Michel Tylinski lors d'un Saint-Etienne-Lens
Michel Tylinski met un terme à sa carrière en 1958 à la suite d’un choc avec le Sochalien Edimo.

Paris-SG-Saint-Etienne : soirs de premières

Dimanche soir, le Paris-SG reçoit l’AS Saint-Etienne au Parc des Princes pour le compte de la 29e journée de championnat de Ligue 1. En 1977, Jean-Michel Larqué, en conflit avec Robert Herbin, son entraîneur à l’AS Saint-Etienne, quitte les Verts pour embrasser la carrière d’entraîneur au PSG. Un an plus tard, Laurent Paganelli, jeune prodige du football français, fait ses premiers pas en Division 1 au Parc des Princes. Il est âgé de… 15 ans et 309 jours. Un record. Enfin, en 2006, Ilan illumine le stade de la Porte de Saint-Cloud d’un but venu d’ailleurs. Bonne lecture.

 

Larqué : un Vert à Paris

15 003. C’est le nombre de spectateurs qui ont vu pour la dernière fois Jean-Michel Larqué disputer un match de Division 1 avec l’AS Saint-Etienne. Ce 28 avril 1977, l’ASSE vient de faire match nul avec le Stade de Reims (0-0) à domicile. Personne n’imagine alors qu’on ne reverra plus l’emblématique capitaine des Verts avec l’équipe professionnelle stéphanoise. Ni lui-même qui annonce dans L’Equipe du 2 mai 1977 avant un futur déplacement à Nice que l’ASSE va jouer « un match à quatre points ». Pourtant, le mardi 3 mai L’Equipe titre :

Larqué herbin c la guerre

Convoqué dans le bureau de Robert Herbin le jeudi matin à son arrivée à l’entraînement, le milieu de terrain stéphanois apprend de la bouche de son entraîneur qu’il ne fera pas partie du déplacement sur la Côte d’Azur. Depuis le match retour à Liverpool, l’entraîneur des Verts lui reproche des performances décevantes, notamment sur le plan défensif. Larqué s’en défend en expliquant qu’il n’a jamais été un demi défensif, contrairement à Bathenay et Synaeghel, plus habitués à ce type de poste.
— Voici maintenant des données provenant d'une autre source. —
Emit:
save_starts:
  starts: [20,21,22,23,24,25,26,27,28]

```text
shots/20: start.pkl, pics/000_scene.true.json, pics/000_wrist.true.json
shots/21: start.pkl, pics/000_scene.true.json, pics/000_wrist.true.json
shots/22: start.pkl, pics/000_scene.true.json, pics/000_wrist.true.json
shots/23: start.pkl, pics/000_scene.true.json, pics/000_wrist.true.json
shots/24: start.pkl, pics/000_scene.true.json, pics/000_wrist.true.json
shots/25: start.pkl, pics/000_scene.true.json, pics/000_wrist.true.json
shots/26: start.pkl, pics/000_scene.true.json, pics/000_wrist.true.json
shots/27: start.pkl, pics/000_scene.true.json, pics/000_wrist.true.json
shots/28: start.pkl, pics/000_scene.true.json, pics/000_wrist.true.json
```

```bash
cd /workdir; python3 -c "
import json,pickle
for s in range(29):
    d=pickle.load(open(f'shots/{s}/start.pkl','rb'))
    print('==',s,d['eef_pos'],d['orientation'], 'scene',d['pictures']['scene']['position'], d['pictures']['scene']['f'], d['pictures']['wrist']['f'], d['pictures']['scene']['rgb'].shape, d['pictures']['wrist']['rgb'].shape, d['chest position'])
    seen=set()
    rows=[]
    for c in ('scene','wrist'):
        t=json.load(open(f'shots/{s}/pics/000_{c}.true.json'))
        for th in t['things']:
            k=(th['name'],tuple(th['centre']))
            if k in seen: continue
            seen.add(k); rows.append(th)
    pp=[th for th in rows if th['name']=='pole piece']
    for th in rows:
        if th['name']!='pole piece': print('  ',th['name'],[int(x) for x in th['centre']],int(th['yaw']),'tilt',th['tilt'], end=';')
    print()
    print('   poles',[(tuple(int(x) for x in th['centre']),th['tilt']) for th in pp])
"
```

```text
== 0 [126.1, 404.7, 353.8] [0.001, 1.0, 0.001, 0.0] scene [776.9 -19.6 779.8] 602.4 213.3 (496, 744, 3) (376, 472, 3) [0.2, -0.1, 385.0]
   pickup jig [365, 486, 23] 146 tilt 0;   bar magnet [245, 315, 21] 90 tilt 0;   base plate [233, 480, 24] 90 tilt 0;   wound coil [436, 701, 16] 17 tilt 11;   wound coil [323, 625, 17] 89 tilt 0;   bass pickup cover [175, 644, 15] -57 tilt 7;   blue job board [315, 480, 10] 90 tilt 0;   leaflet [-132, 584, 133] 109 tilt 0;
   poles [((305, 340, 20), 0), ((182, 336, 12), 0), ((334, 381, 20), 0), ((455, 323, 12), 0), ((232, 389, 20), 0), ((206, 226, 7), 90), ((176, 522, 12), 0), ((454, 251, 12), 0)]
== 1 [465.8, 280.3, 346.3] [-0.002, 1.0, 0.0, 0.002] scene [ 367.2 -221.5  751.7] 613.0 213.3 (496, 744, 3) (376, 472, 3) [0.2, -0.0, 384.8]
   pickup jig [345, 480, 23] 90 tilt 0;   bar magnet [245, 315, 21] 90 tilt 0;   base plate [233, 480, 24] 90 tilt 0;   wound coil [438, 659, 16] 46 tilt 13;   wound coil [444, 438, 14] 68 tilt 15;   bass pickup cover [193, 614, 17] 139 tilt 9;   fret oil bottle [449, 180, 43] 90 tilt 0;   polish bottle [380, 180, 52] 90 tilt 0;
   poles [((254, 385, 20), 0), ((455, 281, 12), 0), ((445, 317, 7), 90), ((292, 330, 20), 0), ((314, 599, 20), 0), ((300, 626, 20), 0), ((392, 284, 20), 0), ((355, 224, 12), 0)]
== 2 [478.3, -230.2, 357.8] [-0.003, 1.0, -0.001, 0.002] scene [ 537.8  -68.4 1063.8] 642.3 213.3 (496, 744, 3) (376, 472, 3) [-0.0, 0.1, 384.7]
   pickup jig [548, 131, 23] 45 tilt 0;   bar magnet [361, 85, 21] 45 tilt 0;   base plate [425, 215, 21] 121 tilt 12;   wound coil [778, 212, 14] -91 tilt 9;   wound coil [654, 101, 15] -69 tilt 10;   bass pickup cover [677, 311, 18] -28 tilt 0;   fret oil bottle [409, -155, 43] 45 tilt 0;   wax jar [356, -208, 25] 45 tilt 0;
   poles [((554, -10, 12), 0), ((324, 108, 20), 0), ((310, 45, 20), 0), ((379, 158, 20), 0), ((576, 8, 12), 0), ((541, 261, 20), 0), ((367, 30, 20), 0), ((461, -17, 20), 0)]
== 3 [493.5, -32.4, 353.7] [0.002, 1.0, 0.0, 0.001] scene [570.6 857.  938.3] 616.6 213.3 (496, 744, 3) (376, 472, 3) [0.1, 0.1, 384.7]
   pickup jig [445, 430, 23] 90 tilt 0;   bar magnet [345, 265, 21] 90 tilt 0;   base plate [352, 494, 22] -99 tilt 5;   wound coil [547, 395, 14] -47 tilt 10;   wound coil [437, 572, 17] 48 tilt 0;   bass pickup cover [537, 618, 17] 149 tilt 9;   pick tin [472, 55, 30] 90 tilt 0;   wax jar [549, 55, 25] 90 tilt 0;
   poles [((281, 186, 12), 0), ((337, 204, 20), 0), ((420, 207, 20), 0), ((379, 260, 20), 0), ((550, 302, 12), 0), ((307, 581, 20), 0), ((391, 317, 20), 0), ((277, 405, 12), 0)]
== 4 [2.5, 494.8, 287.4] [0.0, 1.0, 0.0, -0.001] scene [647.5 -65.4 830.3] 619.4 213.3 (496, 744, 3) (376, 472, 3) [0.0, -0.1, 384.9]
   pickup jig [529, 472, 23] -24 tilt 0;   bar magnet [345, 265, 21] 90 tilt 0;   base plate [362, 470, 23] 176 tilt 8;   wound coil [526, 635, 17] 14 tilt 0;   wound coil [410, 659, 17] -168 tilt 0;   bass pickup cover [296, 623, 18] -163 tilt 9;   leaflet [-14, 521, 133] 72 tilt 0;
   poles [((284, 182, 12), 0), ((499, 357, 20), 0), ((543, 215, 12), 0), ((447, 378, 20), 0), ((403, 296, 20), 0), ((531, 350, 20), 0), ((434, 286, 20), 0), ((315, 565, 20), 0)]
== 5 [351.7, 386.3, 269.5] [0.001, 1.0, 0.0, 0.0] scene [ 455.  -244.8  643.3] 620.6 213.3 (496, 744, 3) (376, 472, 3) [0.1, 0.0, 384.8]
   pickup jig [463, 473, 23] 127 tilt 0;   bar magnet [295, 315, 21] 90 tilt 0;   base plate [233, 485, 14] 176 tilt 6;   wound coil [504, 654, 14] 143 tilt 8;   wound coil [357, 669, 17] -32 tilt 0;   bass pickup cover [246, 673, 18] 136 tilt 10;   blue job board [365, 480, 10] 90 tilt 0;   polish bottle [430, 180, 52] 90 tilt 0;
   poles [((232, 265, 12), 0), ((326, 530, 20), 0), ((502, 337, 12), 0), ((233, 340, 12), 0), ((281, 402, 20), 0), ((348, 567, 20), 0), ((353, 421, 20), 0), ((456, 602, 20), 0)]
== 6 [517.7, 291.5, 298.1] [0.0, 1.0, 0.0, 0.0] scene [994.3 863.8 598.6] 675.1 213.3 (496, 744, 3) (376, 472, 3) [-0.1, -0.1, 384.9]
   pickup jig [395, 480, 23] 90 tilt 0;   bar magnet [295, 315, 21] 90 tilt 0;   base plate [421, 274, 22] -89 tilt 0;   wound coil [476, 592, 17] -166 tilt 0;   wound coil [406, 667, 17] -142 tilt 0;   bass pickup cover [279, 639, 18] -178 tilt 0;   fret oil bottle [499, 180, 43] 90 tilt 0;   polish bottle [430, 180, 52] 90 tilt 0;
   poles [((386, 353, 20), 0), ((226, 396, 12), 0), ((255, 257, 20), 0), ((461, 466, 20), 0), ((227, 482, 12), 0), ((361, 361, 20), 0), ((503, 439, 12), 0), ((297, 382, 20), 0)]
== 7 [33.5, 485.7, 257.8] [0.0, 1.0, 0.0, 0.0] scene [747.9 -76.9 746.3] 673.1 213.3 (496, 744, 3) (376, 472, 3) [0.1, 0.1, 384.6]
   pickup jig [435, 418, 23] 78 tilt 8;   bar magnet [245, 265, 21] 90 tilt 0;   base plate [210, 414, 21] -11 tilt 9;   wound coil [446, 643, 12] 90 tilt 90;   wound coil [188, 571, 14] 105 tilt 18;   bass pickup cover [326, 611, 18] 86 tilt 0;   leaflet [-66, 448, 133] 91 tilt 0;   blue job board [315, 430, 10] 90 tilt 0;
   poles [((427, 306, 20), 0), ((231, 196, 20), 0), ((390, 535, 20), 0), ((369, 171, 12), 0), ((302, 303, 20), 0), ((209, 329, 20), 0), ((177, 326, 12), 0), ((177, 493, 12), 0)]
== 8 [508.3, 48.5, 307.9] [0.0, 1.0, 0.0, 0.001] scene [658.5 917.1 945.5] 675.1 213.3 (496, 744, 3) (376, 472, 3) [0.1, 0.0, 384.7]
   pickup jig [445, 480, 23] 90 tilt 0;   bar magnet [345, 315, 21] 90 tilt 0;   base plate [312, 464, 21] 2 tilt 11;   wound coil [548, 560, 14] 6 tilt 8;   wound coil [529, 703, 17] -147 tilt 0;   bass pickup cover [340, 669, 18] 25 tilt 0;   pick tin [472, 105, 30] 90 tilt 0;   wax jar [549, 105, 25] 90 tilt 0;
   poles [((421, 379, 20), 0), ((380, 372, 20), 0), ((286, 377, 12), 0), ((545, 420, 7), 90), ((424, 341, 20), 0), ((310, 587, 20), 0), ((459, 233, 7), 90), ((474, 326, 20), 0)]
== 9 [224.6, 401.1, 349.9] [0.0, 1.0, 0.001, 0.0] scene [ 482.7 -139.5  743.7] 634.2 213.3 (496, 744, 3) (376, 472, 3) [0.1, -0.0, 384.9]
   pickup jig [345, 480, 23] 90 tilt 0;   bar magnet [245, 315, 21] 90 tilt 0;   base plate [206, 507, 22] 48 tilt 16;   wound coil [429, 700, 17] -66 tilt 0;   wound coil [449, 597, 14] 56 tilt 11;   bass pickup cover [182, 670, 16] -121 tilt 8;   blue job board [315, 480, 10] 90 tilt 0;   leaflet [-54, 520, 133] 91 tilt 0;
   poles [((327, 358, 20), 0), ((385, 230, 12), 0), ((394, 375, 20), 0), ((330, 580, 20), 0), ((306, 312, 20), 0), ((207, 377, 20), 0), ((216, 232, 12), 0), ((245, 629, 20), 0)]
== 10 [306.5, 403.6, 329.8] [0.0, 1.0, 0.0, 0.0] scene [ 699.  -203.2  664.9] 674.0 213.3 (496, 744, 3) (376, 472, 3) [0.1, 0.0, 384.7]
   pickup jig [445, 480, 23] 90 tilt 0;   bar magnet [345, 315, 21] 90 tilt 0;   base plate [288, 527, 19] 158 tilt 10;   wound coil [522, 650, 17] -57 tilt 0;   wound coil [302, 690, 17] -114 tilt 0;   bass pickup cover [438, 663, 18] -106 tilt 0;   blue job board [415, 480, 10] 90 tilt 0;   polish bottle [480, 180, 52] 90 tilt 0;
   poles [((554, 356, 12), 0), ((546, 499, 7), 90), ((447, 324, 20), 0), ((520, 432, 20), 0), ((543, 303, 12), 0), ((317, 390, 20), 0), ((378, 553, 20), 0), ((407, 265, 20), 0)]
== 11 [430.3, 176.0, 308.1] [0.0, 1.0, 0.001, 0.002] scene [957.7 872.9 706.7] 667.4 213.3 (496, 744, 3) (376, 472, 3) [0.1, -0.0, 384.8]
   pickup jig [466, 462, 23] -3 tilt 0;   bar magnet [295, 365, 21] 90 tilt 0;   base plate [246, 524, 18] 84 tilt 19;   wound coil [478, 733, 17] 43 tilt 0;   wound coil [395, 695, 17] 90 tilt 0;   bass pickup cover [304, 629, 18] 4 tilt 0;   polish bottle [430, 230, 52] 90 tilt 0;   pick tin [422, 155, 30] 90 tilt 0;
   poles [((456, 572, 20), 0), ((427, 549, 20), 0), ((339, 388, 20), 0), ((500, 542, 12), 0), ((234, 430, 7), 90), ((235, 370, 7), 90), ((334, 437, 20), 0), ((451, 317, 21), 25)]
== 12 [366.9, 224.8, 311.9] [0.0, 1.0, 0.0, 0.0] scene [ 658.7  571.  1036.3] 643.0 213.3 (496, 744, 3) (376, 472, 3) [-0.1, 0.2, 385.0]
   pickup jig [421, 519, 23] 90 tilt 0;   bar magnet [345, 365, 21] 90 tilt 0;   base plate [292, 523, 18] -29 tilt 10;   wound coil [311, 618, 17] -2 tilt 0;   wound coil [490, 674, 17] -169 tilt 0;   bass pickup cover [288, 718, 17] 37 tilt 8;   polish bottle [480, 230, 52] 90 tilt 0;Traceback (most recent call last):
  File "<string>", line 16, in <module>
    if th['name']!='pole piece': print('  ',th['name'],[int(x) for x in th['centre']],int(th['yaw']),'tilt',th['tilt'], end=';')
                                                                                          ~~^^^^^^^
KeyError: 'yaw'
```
Jean-Michel Larqué capitaine des Verts.
Jean-Michel Larqué, le capitaine des Verts, est en conflit avec son entraîneur Robert Herbin.

Premières frictions entre Larqué et Herbin

Durant cette saison 77, le climat au sein de la maison verte n’est pas des plus sereins. L’élimination en quarts de finale de la Coupe des Clubs Champions laisse apparaître des dissensions. Robert Herbin a souvent cherché la bonne formule tactique… en vain.
L’éviction du Palois n’est pas la première de la saison : après une lourde défaite à Sochaux (4-0) le 5 février, le « Sphinx » avait déjà écarté son capitaine. Raison invoquée : le joueur devait souffler après les efforts fournis pour revenir à son meilleur niveau après son opération du genou droit. Il ne fera son retour dans le onze de départ que lors d’un déplacement à Rennes le 26 février, soit cinq jours avant la réception de Liverpool en quarts de finale aller de la Coupe des Clubs Champions. Ce soir-là, Herbin lui confie le rôle d’avant-centre. Pas vraiment habituel pour lui.

Larqué contre Liverpool

 

Dans son édition du 8 mars, L’Equipe annonce que la paix est signée entre Herbin et son joueur.

paix signée

Après la victoire contre le Paris-SG (1-0) trois jours auparavant, les deux hommes se sont expliqués. Le 16 mars, les Verts se déplacent à Liverpool pour défendre le petit but d’avance inscrit par Dominique Bathenay quinze jours plus tôt en quarts de finale de la Coupe des Clubs Champions. Les Verts, dans une ambiance des grands soirs, sont éliminés par Keegan et sa bande 3-1.  Jean-Michel Larqué, capitaine de l’ASSE depuis le départ de Georges Bereta pour l’OM en 1975,  dit définitivement adieu à la Coupe d’Europe.

Vidéo de Liverpool-Saint-Etienne dans une ambiance incroyable.

Contre Liverpool, à Anfield, Jean-Michel Larqué (avec Merchadier) joue son dernier match européen avec Saint-Etienne. Ici, il dispute un ballon de la tête à John Toshack.
Contre Liverpool, à Anfield, Jean-Michel Larqué joue son dernier match européen avec Saint-Etienne. Ici, il dispute un ballon de la tête à John Toshack.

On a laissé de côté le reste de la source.